天井裏の電線がショートしたのだろうか、映画館の舞台装置の照明がその時、激しく点滅した。火の粉が飛び散って天井から降ってきた。こげくさい臭い。いや、鉛色した雲からの鋭い稲光が一言主神社の社殿のまえの、御神木に落ちたのだ。だって、銀杏の葉が稲光で一瞬、黄色で覆われたかと思いきや、さっと葉っぱが全部地面に落ちたから。しかしむき出しになった裸の樹肌にはすでに次の緑の葉っぱが覆い、風になびき、また同じようにまっ黄、黄に光って落ちていった。幾度も幾度も繰り返す、過ぎ去った月日。


「・・だからさあ。その改札口に着くまでの間にまだ、じゃんけんができるから」

「はあ?ふざけんじゃないよ!」

「だって先輩は。いつどこでじゃんけんしても、負けるから面白い」

「バッキャロー、そんなことがあるわけねえじゃんか!」



俺の、じゃんけんの経験則が記憶として立ちはだかる。理不尽な経験則。殻の脱げない、どんごろ。奥の方で耳鳴りが鳴ってる。脱皮しようともがいて、もがみ続けている。


「あほう」

「あほう」


ねえ見てよ。あの銀杏の根方のところだよ、一人の少年の声が聞こえてくるのは。一人木に向かって「あほう、あほう」と言いながら、握った拳を樹皮に打ち付けている。それは、ざらりとした、堅い木でした。日露戦争の終わった明治時代の神社の境内だったようです。小学校1年生のぼくはバスに乗って、生まれて初めておかあさんに街の映画館へ連れてってもらいました。文部省推選の「おかあちゃんのばか」という映画を観ましたが、その時いっしょに上演していた「橋のない川」の方だけをなぜか覚えていました。農民たちが大勢、悲壮な顔をして歩いて行く終わりの場面だけが、白黒から原色映像に変わっていました。まだ1年生だったので内容は全然わかりませんでしたが、映画の中の少年はおなじ教室の子たちにいじわるをされたので、ついにがまんできずに、銀杏の木にむかって「あほう、あほう」と泣きながらその表面を右の拳で叩いているのだと思いました・・。

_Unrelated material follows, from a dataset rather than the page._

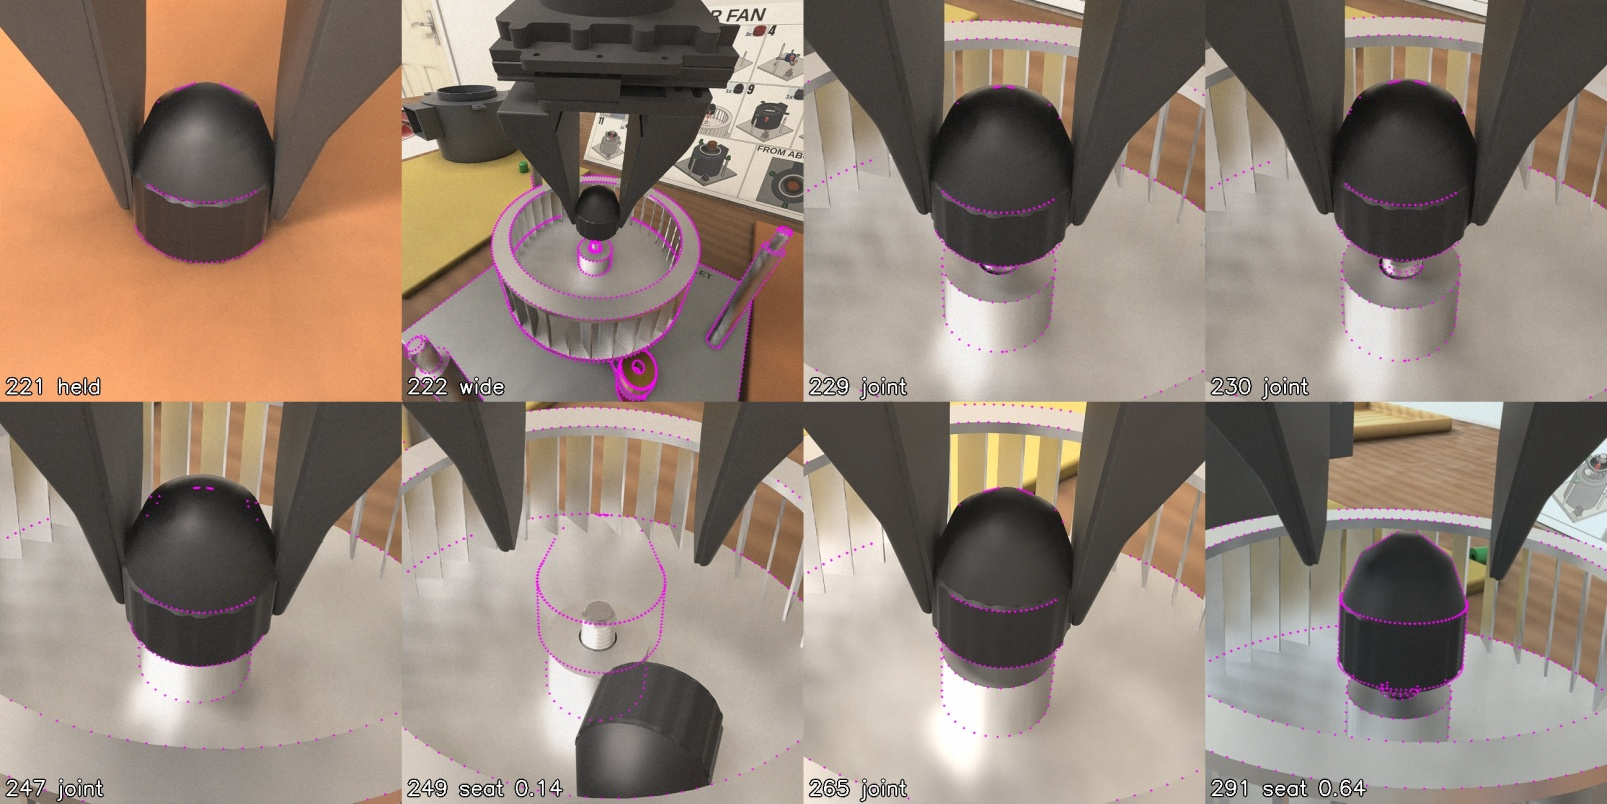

見ると、社殿の方からはもくもくと煙のようなものが湧き上がってきます。観客席のこちら側にまで下がって流れてきます。手のひらを広げて触ったらひんやり冷たくて、どうやら舞台装置の下から昇華してくるドライアイスの蒸気のようでした。大人になったばかりの俺は前の方の席にすわってそれを観ていました。ずいぶんと高いチケットのようでしたが、こけら落としの歌舞伎席は、満席でした。